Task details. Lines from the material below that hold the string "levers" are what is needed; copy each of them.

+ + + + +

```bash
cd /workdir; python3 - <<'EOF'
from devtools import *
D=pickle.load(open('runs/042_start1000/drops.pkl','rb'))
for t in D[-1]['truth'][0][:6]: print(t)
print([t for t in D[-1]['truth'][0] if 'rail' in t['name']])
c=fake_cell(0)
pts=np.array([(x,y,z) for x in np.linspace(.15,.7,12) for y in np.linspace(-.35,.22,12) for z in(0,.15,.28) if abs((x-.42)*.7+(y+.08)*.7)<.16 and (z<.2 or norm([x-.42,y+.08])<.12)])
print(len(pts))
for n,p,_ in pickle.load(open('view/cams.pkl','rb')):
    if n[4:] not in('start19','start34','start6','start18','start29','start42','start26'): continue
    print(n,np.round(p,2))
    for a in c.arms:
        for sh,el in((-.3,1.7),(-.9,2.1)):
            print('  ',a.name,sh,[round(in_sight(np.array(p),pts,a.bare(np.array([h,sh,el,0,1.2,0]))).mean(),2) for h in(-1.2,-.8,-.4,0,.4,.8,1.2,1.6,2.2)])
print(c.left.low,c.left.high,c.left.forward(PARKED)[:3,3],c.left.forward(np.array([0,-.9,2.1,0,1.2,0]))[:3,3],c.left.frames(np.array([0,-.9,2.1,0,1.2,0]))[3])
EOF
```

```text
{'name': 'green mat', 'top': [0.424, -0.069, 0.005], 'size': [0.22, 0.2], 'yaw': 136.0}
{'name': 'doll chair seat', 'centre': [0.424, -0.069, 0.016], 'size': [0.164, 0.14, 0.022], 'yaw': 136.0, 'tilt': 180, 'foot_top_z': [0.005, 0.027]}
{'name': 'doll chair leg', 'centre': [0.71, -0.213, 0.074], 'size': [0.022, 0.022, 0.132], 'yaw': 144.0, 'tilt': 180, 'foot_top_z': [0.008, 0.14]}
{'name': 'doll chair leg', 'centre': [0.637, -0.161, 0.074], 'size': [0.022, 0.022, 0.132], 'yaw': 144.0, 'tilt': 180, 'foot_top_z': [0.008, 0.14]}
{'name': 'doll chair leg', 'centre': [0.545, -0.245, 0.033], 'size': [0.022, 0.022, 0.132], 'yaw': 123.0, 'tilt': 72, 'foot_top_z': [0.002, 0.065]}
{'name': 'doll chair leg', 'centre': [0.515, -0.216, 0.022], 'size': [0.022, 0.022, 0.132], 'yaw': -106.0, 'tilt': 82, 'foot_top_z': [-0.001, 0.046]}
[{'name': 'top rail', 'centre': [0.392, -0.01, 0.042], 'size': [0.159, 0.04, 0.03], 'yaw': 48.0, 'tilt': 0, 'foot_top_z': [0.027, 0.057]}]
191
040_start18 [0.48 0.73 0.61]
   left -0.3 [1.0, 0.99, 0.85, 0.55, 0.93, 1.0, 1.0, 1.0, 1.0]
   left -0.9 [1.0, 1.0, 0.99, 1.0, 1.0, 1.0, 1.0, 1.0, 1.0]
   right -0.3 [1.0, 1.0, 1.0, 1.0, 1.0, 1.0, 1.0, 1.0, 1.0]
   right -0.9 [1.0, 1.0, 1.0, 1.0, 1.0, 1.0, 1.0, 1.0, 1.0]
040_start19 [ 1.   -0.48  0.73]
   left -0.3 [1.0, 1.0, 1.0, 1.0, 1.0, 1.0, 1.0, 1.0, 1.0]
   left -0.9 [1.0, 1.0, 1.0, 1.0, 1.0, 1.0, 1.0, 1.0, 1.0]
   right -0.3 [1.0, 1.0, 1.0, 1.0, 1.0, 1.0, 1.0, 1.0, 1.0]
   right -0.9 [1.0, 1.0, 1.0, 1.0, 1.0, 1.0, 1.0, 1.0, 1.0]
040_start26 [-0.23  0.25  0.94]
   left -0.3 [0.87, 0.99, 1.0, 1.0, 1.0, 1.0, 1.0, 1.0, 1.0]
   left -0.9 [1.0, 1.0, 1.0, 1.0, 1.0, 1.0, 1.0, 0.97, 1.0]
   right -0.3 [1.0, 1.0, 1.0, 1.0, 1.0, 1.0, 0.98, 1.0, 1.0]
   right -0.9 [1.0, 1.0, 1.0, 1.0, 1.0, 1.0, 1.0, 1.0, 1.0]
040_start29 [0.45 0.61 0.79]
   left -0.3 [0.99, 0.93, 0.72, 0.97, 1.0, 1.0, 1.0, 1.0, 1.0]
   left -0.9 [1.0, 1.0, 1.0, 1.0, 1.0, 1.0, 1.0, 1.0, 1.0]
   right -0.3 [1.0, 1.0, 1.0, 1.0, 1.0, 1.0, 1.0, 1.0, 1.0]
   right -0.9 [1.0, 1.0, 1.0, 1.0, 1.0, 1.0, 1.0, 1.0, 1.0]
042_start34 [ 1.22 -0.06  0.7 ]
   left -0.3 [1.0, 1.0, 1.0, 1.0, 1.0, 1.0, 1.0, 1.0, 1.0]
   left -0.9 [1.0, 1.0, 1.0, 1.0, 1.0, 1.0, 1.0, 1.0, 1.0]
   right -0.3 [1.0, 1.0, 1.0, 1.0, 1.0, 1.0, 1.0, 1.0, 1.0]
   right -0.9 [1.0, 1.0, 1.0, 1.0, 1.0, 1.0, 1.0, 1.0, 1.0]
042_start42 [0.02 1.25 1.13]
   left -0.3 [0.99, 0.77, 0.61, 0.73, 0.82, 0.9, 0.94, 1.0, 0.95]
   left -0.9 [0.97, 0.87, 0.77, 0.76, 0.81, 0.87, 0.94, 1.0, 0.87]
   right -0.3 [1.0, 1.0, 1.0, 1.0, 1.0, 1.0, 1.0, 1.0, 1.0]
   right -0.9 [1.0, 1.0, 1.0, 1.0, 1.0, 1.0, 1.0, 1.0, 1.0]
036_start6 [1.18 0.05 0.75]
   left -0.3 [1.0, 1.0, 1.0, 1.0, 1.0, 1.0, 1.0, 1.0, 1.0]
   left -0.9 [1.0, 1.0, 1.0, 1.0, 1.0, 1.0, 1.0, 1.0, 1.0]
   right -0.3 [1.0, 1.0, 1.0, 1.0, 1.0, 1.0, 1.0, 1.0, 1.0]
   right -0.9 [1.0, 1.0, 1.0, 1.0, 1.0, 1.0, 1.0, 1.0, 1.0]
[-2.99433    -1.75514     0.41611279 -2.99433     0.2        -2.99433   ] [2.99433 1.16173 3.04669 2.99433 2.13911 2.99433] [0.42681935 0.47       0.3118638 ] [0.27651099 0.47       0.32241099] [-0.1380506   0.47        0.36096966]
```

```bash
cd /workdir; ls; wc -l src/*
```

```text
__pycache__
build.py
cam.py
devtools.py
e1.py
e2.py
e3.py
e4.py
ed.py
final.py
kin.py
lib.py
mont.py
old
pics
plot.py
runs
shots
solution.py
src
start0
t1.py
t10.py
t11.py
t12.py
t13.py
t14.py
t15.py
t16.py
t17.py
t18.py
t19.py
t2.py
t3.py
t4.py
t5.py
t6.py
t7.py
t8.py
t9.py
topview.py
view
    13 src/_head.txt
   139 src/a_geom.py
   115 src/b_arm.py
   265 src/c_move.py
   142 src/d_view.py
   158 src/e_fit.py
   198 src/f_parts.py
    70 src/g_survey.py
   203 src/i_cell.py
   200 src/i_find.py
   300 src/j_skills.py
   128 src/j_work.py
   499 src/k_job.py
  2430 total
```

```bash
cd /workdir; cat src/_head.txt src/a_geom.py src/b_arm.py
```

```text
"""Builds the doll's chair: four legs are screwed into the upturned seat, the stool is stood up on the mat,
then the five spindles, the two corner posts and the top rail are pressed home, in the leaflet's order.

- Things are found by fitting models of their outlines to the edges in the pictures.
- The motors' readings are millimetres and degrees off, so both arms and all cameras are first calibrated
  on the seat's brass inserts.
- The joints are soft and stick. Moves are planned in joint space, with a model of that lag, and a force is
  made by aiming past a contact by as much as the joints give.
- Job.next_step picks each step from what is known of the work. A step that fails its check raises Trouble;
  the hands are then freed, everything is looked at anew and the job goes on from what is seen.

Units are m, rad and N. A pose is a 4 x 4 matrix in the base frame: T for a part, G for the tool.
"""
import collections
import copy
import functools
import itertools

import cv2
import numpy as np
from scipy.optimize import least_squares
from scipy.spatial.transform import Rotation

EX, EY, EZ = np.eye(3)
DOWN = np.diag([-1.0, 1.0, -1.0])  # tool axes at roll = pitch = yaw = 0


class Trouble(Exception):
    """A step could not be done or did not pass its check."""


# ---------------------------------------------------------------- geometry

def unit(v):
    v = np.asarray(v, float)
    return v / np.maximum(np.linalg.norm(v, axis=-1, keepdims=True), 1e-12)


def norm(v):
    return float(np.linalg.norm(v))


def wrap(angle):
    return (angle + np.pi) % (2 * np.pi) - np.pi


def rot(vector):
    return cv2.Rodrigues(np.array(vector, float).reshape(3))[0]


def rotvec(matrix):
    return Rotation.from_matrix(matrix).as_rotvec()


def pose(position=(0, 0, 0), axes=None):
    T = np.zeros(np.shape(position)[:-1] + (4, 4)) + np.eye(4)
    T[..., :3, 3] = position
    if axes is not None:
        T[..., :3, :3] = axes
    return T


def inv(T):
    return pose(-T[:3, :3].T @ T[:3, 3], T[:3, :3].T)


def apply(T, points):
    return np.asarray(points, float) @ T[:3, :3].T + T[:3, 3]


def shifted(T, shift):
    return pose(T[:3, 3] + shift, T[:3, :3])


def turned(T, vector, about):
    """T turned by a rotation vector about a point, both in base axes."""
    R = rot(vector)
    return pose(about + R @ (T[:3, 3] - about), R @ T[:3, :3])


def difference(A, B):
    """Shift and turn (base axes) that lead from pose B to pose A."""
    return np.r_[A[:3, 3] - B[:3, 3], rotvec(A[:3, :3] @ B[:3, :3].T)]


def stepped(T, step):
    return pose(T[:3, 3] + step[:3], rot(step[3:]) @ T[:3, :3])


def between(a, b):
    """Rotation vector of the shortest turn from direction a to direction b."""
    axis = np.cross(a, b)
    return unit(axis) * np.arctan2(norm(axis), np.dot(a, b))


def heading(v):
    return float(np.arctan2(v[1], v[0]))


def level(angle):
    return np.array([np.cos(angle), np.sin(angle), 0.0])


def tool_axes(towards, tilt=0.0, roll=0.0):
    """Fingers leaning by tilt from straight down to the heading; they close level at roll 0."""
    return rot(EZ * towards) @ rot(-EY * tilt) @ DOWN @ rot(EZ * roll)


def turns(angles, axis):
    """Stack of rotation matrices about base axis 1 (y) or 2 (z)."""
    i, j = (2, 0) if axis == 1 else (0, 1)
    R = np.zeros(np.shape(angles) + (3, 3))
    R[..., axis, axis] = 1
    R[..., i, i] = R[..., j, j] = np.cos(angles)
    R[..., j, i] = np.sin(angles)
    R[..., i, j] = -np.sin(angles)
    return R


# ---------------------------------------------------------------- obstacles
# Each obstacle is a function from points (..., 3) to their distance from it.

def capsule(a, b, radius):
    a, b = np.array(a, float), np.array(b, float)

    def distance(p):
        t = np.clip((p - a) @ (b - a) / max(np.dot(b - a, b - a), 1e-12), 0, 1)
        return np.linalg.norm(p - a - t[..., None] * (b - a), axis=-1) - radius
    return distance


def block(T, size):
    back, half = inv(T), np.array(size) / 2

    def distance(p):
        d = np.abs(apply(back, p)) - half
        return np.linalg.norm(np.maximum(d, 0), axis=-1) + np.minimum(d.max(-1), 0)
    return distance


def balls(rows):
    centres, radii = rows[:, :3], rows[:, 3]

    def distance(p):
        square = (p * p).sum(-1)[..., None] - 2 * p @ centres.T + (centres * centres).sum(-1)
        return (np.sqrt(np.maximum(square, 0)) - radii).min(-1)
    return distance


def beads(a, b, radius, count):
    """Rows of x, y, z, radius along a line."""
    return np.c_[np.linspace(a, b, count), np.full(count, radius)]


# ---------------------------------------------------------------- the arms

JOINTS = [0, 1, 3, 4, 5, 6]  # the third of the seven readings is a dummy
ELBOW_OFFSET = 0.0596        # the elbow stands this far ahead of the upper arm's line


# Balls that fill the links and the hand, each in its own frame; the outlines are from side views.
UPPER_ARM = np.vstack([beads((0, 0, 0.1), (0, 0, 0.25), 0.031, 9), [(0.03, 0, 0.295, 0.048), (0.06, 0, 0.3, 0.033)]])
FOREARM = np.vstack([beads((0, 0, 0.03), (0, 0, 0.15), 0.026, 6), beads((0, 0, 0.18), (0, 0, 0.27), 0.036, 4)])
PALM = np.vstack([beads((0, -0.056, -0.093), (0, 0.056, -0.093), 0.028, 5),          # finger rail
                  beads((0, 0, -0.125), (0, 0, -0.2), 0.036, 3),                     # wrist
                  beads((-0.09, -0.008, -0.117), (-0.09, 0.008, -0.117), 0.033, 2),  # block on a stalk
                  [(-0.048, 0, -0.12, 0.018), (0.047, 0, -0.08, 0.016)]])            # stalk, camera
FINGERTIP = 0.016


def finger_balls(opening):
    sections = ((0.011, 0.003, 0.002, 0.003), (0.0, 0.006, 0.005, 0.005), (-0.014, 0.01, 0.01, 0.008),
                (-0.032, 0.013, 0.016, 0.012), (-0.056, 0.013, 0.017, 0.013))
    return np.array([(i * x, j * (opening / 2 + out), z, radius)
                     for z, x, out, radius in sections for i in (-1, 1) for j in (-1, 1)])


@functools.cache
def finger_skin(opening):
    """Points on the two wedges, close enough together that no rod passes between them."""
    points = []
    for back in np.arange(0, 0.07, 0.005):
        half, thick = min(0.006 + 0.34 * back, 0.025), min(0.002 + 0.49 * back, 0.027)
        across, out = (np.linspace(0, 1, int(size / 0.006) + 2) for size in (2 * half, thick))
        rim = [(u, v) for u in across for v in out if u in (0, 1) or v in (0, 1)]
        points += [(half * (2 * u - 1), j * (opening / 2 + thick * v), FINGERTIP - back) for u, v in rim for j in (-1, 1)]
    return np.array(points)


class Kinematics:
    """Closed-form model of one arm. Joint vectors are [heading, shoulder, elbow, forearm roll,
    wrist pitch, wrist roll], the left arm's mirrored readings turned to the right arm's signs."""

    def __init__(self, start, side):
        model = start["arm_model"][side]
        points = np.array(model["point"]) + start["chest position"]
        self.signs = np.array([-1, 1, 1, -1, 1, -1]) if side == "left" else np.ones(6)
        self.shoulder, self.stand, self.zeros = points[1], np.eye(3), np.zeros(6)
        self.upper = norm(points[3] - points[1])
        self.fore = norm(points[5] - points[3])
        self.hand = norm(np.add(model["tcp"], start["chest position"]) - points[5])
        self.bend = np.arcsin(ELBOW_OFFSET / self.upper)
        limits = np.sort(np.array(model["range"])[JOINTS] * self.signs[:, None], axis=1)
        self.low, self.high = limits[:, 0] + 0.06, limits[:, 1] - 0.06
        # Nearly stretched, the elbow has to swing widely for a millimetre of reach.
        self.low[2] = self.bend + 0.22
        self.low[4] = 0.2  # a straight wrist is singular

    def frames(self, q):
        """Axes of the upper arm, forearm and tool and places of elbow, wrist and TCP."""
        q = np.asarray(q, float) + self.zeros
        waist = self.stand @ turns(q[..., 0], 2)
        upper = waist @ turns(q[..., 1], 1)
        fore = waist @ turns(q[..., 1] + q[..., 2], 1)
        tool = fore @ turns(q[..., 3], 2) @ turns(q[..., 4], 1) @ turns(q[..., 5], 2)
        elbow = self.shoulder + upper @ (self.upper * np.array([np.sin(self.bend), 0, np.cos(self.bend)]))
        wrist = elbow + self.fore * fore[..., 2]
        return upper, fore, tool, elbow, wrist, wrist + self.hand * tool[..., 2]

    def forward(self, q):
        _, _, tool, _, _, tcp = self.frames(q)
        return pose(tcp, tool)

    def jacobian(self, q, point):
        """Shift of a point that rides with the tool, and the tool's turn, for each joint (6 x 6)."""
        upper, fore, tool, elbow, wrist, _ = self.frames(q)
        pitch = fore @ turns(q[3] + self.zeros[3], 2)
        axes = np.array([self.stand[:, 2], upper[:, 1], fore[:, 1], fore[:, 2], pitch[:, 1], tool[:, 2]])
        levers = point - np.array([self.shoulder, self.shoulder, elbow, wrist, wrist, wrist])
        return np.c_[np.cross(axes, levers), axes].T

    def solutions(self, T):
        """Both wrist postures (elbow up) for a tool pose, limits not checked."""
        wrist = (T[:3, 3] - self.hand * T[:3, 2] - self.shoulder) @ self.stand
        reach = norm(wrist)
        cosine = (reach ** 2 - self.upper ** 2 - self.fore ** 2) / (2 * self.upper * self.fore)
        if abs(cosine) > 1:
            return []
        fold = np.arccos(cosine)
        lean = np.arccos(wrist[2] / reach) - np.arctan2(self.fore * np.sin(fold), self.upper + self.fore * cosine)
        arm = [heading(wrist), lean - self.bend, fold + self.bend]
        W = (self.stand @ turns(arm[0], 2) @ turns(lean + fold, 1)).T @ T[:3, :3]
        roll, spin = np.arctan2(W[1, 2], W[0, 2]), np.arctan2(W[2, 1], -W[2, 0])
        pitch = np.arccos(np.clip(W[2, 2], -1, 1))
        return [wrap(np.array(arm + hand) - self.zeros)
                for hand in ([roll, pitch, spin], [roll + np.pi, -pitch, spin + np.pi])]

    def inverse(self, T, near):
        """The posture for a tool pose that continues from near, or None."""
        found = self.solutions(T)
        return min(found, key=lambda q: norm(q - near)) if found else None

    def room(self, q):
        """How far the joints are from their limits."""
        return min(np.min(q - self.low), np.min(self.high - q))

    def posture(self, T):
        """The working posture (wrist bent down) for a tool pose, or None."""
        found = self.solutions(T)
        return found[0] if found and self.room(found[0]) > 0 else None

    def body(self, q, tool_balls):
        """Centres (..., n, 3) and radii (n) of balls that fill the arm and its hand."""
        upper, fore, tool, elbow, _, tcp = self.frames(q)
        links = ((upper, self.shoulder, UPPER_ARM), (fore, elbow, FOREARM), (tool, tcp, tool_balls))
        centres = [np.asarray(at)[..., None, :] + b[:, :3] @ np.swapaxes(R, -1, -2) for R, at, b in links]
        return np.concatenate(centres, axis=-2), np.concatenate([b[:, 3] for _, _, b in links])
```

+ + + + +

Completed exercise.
        levers = point - np.array([self.shoulder, self.shoulder, elbow, wrist, wrist, wrist])
        return np.c_[np.cross(axes, levers), axes].T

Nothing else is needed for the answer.